JK:  Hi Debito.  Looks like NHK is actually getting heat for their understanding (or lack thereof) of the world now:

Japan, US academics demand NHK explain editorial choices behind offensive BLM anime
https://mainichi.jp/english/articles/20200613/p2a/00m/0na/011000c

June 13, 2020 (Mainichi Japan) Japanese version follows.

PHOTO CAPTION: An NHK animated explainer on Black Lives Matter protests in the U.S. which was widely condemned as racist and subsequently removed by the broadcaster, is seen in this screen capture. (Mainichi)

With translation:

TOKYO — Academics in Japan and the United States submitted a letter to NHK on June 12 demanding the Japanese public broadcaster clarify why it broadcast an anime explainer of Black Lives Matter protests that was subsequently condemned as racist, and that it also outline its views on the matter and possible preventive measures.

【Related】Japan’s NHK apologizes for clip on US BLM protests after racism accusations
【Related】Black Lives Matter goes mainstream after Floyd’s death
【Related】Tennis star Naomi Osaka all-in on Black Lives Matter movement: Reuters

In their five-page letter to the NHK, the experts in U.S. studies describe the video as “including content that cannot be overlooked.” Among its 13 signatories are professor Fumiko Sakashita of Ritsumeikan University in Tokyo and professor Yasumasa Fujinaga of Japan Women’s University, also in the capital.
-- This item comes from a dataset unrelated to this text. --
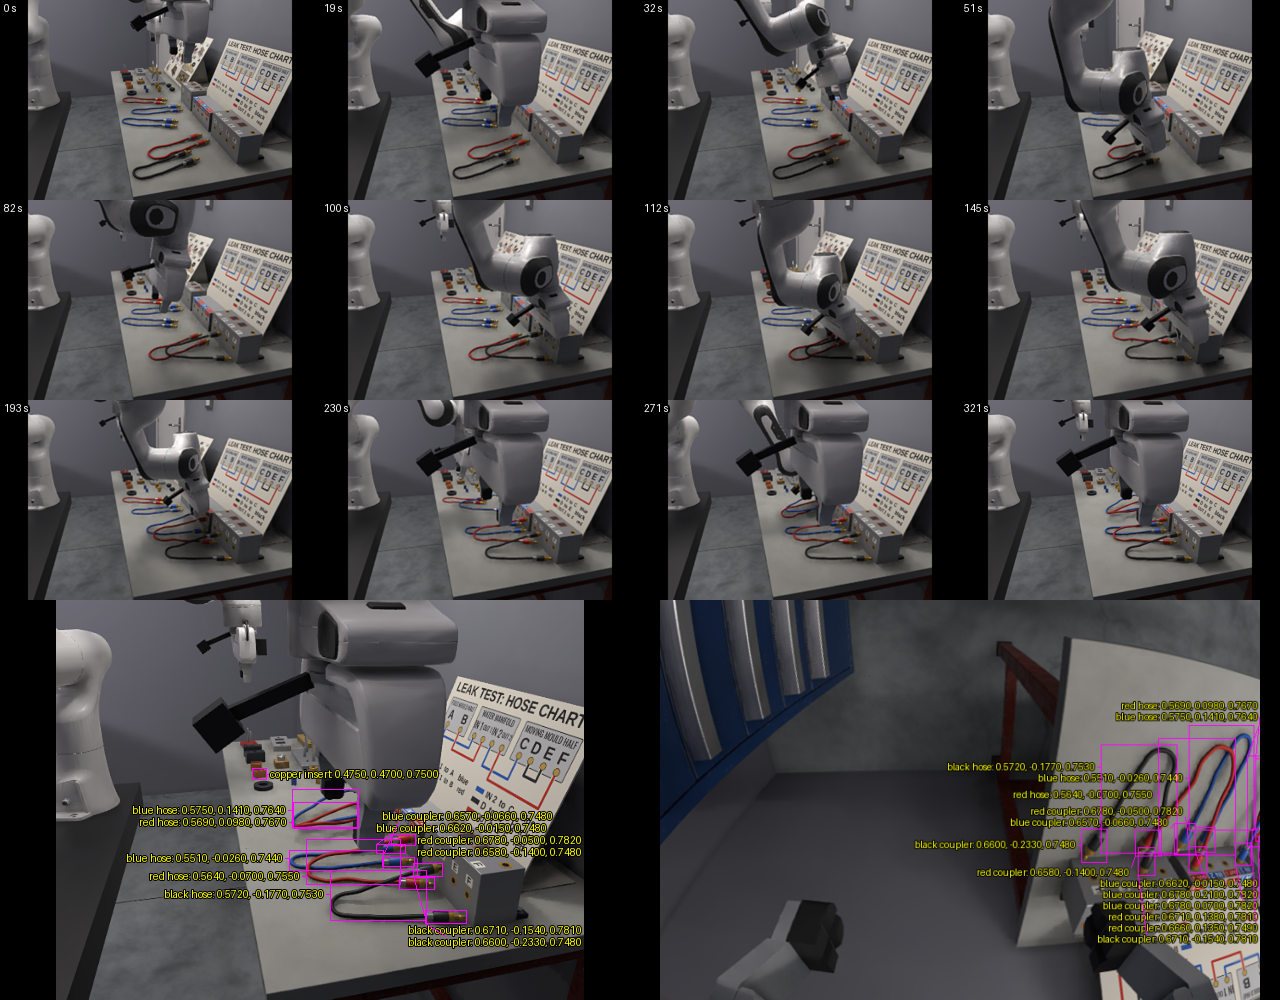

The letter is addressed to the NHK president, as well as the heads of the international news division and the News Department. The writers say they will recruit supporters in both the U.S. and Japan.

The around 1-minute-20-second animated video that the letter discusses was originally shown on NHK news program “Kore de Wakatta! Sekai no Ima” (Now I Understand! The World Now) and shared on the broadcaster’s official Twitter account on June 7. It was intended as an explanation for the demonstrations that began in the U.S. after George Floyd, a black man, was killed by a white police officer kneeling on his neck. It features a muscular, vested black man shouting about economic inequality in the U.S., and makes no reference to the death of George Floyd at the hands of police.

The letter to NHK described the depiction of the man as stereotypical, saying, “He is given an excessively muscular appearance, and speaks in an emphatically coarse and violent way.” It added that in the U.S., “This stereotype has a history of being used to legitimize lynching of black people and the loss of their lives from police brutality.”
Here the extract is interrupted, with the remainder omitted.